I.
For starters, there are dinosaurs with peanut brains
who through dumb luck got stuck in tar where,
eons later,
their remains were found like scattered beads.
Then scientists restrung the bones
and put the great primordial molars in glass cases
so visitors could say WOW and wonder at the way life was
In The Beginning.
Now, as for me, what teeth I've lost so far
were bought by fairies for a dime
and I'm quite sure the fairies tossed my teeth into the trash
and any sign of them has long since disappeared.
II.
Then take the farmer, plowing up a field.
He hits on something hard. He stoops,
his fingers probe, yield up a stone where he can see
the outline of a fabled fish,
its spine etched for eternity upon the rock.
Then crowds flock the museum for a look
at what lived in this place way back then
when water covered the north forty.
When I was small in winter
I would throw my body to the ground
swing legs and arms
leave cherub wings celestial garments on the snow.

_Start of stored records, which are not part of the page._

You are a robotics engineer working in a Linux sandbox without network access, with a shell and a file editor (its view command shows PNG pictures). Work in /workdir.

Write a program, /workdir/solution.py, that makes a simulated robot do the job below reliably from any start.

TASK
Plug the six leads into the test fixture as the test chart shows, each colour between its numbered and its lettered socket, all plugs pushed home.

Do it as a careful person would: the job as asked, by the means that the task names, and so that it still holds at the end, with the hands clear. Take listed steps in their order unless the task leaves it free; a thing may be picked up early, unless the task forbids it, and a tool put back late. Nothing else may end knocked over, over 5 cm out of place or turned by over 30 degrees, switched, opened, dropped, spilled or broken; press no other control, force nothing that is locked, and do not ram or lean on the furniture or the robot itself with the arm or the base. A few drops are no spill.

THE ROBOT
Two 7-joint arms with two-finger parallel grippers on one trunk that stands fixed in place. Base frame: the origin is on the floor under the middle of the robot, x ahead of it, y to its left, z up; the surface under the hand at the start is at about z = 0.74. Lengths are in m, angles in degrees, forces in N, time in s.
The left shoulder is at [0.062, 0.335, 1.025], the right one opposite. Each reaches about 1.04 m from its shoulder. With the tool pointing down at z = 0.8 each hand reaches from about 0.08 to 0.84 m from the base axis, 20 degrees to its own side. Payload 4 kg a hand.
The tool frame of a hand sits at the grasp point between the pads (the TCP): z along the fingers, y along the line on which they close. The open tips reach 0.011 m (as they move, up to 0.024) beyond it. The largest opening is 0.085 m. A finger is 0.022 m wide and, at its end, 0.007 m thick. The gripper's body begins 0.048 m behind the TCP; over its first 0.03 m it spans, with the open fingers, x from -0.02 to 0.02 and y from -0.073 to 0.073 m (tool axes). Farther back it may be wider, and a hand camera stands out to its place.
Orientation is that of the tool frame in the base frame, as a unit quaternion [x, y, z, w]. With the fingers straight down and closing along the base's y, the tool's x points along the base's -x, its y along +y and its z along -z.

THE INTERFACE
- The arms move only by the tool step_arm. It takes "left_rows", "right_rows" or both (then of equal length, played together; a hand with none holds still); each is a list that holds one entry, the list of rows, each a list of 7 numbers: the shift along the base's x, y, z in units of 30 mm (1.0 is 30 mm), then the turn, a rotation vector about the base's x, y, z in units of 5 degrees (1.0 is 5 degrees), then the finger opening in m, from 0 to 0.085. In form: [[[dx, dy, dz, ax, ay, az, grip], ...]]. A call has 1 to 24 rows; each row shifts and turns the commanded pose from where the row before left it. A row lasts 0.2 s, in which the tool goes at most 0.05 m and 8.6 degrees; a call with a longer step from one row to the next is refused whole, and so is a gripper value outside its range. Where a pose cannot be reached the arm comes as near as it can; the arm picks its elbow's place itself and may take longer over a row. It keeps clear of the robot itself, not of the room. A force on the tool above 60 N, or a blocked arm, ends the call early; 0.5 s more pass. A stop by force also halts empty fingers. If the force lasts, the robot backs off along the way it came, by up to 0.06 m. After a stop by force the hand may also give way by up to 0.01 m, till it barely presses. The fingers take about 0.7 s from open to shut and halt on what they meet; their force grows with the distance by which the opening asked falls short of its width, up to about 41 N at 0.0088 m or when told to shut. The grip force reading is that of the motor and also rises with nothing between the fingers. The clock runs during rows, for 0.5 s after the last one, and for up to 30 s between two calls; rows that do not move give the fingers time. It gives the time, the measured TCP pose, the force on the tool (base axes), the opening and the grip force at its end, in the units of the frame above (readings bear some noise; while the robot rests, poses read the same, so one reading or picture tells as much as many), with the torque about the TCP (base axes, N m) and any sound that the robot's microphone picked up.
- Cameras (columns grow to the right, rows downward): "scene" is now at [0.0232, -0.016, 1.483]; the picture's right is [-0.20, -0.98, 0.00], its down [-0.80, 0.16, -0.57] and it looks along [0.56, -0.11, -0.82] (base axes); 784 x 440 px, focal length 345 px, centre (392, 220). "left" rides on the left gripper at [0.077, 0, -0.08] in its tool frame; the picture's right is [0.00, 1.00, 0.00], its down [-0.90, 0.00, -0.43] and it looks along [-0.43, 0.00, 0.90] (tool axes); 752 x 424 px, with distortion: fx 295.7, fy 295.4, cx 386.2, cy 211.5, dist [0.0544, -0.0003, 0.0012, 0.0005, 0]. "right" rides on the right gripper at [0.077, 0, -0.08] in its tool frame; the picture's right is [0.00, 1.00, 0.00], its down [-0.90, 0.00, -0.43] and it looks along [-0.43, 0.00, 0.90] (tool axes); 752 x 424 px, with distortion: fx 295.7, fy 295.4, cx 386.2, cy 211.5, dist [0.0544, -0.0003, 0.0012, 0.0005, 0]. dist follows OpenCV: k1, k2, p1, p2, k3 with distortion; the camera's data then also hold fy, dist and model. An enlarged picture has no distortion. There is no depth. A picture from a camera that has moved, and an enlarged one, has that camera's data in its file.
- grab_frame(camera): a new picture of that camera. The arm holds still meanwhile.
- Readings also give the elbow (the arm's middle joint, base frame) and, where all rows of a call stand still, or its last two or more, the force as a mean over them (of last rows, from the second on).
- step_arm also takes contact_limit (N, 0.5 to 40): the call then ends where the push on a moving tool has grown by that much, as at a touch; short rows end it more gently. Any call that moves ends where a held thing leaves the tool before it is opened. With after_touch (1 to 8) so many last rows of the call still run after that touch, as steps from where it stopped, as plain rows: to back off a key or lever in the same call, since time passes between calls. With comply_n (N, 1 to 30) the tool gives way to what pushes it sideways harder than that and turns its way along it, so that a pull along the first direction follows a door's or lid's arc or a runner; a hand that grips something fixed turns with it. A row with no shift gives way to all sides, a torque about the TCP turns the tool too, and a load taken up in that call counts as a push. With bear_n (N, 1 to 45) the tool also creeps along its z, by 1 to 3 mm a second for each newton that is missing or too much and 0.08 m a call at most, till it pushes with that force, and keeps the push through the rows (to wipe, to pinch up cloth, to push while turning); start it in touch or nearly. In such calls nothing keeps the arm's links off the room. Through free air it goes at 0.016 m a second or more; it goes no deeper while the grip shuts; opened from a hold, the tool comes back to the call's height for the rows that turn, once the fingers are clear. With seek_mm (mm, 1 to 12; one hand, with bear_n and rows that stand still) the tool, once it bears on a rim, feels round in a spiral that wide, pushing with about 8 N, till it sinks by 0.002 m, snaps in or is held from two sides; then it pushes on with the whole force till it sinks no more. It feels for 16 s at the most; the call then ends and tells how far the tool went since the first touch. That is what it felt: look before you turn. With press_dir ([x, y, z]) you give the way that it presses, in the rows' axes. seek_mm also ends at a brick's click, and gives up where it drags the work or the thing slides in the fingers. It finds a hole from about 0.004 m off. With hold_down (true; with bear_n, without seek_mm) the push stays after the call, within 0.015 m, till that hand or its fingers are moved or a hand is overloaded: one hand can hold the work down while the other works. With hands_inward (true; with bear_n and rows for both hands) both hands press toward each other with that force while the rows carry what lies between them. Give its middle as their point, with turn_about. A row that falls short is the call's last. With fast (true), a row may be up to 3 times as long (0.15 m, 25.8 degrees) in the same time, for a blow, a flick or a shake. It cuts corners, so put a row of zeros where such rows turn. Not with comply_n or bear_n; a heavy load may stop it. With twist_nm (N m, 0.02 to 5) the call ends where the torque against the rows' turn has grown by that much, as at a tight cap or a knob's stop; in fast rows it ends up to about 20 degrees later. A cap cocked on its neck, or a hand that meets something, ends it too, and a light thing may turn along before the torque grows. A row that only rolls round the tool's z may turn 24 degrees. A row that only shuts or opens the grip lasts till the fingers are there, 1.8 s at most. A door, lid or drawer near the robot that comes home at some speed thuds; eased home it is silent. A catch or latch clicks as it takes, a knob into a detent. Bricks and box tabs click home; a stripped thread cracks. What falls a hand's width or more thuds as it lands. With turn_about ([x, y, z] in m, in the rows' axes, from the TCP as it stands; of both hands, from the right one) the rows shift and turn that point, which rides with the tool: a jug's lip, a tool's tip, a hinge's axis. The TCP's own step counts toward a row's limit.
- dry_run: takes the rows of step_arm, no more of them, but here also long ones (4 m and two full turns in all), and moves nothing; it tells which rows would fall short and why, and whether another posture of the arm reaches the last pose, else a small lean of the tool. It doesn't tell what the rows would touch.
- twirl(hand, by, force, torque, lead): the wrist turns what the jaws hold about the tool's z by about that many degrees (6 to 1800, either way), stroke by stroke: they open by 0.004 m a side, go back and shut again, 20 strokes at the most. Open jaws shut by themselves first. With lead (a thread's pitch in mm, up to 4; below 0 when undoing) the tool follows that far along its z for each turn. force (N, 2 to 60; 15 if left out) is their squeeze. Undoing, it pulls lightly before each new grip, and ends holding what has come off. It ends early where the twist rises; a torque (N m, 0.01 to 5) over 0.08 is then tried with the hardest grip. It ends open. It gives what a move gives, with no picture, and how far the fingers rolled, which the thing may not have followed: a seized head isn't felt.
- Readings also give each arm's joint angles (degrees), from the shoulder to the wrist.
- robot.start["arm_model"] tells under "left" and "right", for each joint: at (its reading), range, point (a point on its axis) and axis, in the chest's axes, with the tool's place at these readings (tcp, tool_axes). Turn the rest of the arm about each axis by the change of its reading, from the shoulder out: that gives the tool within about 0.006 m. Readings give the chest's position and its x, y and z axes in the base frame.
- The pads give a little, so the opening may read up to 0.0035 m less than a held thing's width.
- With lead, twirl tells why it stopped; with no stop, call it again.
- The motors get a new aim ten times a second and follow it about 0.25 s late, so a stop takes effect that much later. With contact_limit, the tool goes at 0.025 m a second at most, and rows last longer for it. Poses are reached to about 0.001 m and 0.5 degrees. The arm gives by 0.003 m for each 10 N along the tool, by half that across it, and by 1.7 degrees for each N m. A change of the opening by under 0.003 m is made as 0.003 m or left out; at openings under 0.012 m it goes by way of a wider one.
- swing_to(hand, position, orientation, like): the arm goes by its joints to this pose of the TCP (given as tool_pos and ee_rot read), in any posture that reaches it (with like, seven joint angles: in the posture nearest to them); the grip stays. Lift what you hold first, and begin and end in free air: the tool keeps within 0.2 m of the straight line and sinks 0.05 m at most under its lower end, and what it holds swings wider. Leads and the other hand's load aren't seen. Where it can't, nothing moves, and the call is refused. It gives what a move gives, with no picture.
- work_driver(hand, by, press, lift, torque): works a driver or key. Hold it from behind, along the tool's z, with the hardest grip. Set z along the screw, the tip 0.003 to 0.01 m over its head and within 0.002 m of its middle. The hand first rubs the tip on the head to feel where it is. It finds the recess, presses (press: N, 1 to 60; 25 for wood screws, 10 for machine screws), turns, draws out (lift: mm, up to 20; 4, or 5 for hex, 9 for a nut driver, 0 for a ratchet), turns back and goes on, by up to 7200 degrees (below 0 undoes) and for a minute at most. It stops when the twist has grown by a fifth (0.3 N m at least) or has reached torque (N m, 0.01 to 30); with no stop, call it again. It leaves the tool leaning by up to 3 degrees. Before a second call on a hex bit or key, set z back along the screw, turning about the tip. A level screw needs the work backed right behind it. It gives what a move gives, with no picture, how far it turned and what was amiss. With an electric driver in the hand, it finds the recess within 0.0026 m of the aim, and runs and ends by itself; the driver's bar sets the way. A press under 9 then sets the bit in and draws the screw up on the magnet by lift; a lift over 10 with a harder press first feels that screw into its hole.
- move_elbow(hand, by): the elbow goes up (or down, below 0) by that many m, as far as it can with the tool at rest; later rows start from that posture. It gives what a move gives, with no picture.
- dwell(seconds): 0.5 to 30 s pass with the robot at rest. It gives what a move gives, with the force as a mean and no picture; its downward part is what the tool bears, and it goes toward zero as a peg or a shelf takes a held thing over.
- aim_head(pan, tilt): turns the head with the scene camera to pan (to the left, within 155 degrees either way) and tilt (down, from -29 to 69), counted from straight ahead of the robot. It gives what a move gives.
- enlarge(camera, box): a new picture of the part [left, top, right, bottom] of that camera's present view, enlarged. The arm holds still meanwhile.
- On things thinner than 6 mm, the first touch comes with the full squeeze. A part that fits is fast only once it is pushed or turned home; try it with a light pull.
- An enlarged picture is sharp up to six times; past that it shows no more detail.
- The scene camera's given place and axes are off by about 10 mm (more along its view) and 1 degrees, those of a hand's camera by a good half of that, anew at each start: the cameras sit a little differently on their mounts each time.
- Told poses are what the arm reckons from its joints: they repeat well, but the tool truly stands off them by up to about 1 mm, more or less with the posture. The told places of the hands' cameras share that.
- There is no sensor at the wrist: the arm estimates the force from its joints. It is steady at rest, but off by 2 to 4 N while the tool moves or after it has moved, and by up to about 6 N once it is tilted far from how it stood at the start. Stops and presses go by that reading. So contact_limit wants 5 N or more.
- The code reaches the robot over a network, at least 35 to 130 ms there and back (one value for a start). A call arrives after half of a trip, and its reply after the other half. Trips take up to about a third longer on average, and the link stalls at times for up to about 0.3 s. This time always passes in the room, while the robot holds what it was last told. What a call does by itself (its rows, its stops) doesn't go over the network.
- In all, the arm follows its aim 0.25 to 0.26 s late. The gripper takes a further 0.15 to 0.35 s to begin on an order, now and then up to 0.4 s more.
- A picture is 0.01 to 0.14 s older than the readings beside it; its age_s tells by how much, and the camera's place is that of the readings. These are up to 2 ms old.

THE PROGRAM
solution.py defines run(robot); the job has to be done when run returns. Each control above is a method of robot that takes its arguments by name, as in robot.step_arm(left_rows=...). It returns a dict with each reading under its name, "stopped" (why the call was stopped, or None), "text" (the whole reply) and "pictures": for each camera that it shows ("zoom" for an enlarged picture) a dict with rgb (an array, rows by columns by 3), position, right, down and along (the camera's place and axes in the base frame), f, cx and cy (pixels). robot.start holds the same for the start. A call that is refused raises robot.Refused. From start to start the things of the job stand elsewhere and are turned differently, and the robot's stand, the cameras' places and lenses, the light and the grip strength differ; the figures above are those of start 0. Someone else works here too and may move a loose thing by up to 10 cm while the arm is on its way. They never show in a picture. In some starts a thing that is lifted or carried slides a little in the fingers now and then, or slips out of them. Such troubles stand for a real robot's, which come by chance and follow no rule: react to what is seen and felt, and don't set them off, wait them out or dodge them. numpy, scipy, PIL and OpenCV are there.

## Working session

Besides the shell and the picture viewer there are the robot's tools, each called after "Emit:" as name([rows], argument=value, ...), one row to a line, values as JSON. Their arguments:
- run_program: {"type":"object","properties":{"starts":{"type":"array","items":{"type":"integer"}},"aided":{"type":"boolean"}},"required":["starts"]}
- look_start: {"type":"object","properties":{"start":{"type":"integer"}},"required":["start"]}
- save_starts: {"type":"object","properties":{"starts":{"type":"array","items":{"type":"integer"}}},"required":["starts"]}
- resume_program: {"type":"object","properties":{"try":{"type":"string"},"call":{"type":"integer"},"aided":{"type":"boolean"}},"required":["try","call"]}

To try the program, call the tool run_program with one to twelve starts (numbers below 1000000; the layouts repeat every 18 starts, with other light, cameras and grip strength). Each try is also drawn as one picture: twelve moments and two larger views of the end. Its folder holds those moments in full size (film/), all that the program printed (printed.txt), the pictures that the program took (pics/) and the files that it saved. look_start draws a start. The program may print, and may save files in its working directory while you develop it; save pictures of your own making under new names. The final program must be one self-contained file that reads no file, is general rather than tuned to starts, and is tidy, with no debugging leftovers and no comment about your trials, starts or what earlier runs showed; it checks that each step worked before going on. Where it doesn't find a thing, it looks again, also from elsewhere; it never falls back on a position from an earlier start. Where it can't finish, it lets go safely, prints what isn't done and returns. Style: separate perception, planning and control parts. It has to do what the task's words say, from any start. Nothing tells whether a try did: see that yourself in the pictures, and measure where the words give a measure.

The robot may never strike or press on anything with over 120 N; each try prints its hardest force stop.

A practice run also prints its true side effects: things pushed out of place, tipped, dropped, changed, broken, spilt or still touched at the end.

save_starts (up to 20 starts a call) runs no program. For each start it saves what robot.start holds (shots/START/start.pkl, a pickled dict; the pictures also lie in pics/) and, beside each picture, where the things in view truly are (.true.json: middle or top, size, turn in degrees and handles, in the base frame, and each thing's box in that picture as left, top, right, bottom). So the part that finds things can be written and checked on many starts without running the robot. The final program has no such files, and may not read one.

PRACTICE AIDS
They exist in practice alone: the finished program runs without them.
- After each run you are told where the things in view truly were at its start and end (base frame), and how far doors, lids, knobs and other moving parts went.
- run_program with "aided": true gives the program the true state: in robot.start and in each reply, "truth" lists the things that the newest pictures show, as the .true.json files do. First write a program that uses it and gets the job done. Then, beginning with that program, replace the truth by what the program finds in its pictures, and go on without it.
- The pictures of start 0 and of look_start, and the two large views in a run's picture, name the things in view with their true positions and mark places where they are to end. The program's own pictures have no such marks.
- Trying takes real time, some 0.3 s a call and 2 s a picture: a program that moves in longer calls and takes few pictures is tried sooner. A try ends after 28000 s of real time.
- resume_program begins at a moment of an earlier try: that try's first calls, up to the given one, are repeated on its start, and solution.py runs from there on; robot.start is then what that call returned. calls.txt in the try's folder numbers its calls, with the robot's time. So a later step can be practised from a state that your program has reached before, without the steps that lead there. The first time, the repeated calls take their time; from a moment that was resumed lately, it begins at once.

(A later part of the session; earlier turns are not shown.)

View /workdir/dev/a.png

The sun surveyed my mark upon the world
my ice-age frieze
and fallen angels wept themselves to slush.
III.
Suppose in Africa, deep in the cliched sands of time,
some tracks turn up
and Dr. Leaky, on his haunches, hrummphs,
My hunch is we have stumbled on a trail
left by a hominid who measured four foot eight
and walked erect three point six million years ago
and from this evidence we know his name was
Australopithecus Afarensis.
Well, in my day I've run along the beach
dug heels and toes into the sand
and standing there have watched the waves erase each footprint,
leaving not a trace that I have been.
IV.
Consider, please, my problem with Pompeii.

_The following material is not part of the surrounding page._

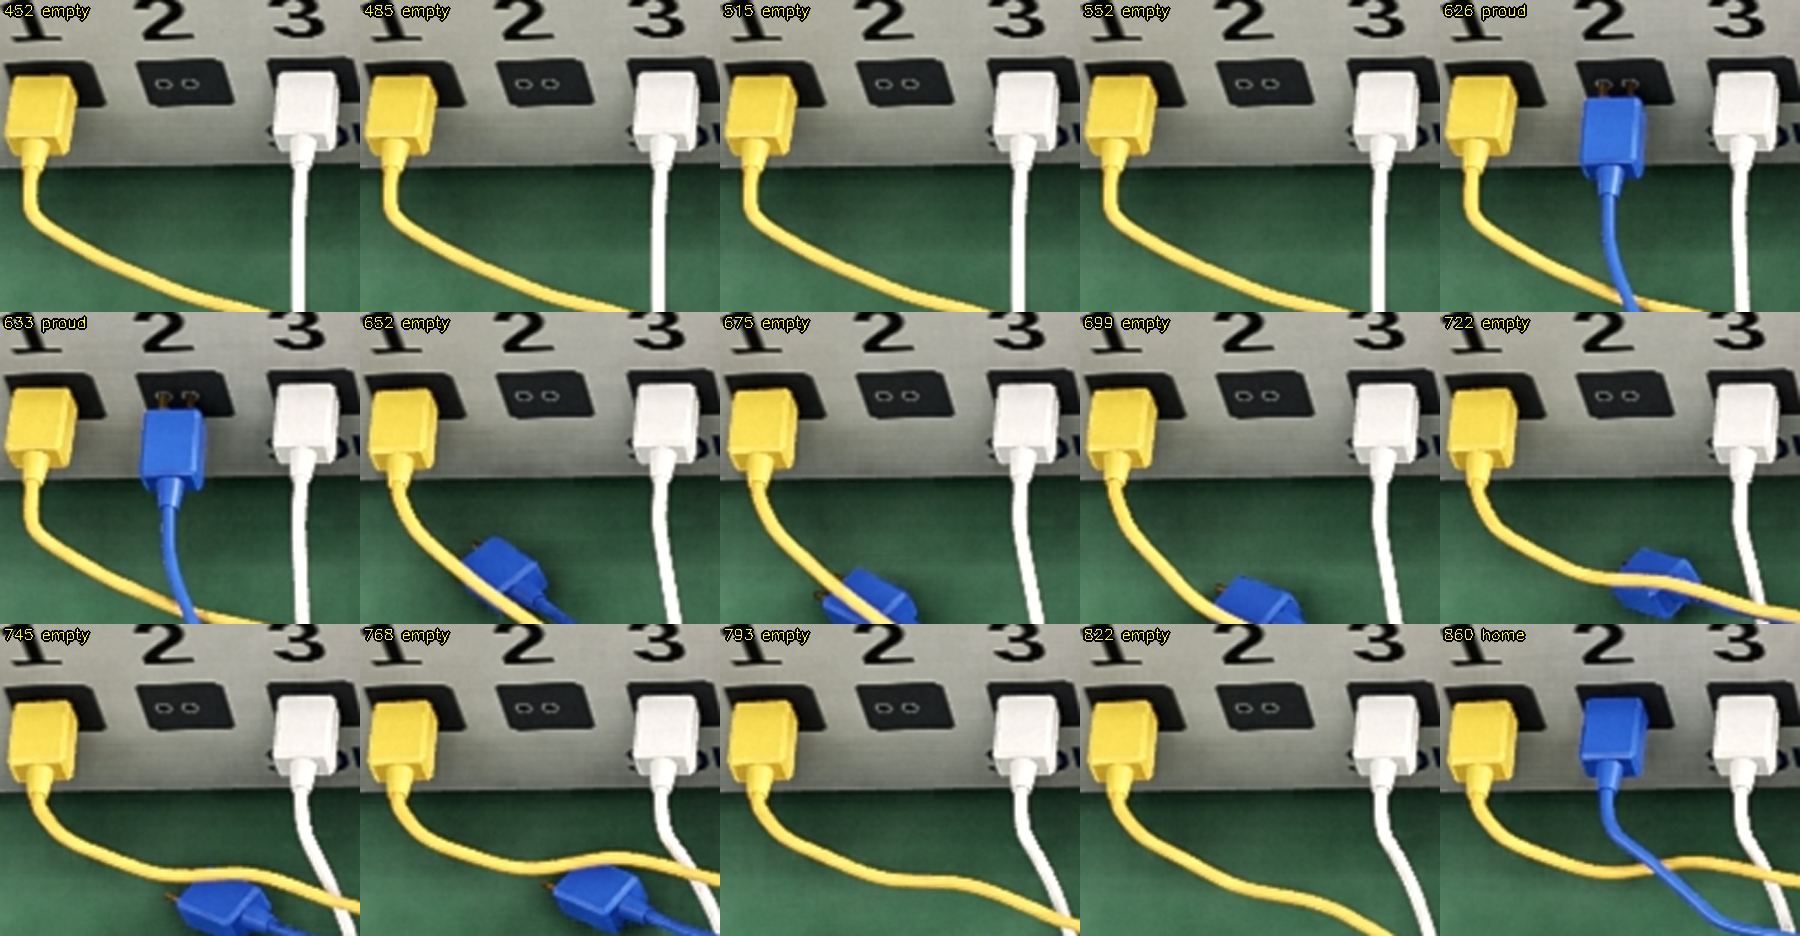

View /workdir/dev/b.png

Most peasants in Pompeii lived unassuming lives.
Plebeian husbands, humble wives
who worked and slept and woke
and by a stroke of fate were stopped dead in their tracks
by a stupendous belch.
Ordinary folk who, by their very act of dying,
(oh, I will grant you, it was flashy)
left us no denying they had lived.
Unless I'm stuck in cataclysmic glue,
to be exhumed some light-years hence by aliens from another sphere,
I fear that what Koheleth wrote is true.
My bones will vanish like the fragile grass
that grows and blows above my grave.
Good grief.
V.
My point is made.
The race for immortality is run on dead end streets
(small pun intended)
and if our hieroglyphs befuddle only bats
in undiscovered caves,
well... so it goes.
Come pour another glass, dear George.
Let's drink to us
and all the other hoboes on the train.
We're coming, Ozymandias!
Yet now,
before we turn the bottle upside down,
before the cooks go home,
please shine the candle full upon my face.
Preserve me with your stare
so I may bloom each summer in your garden of blue iris.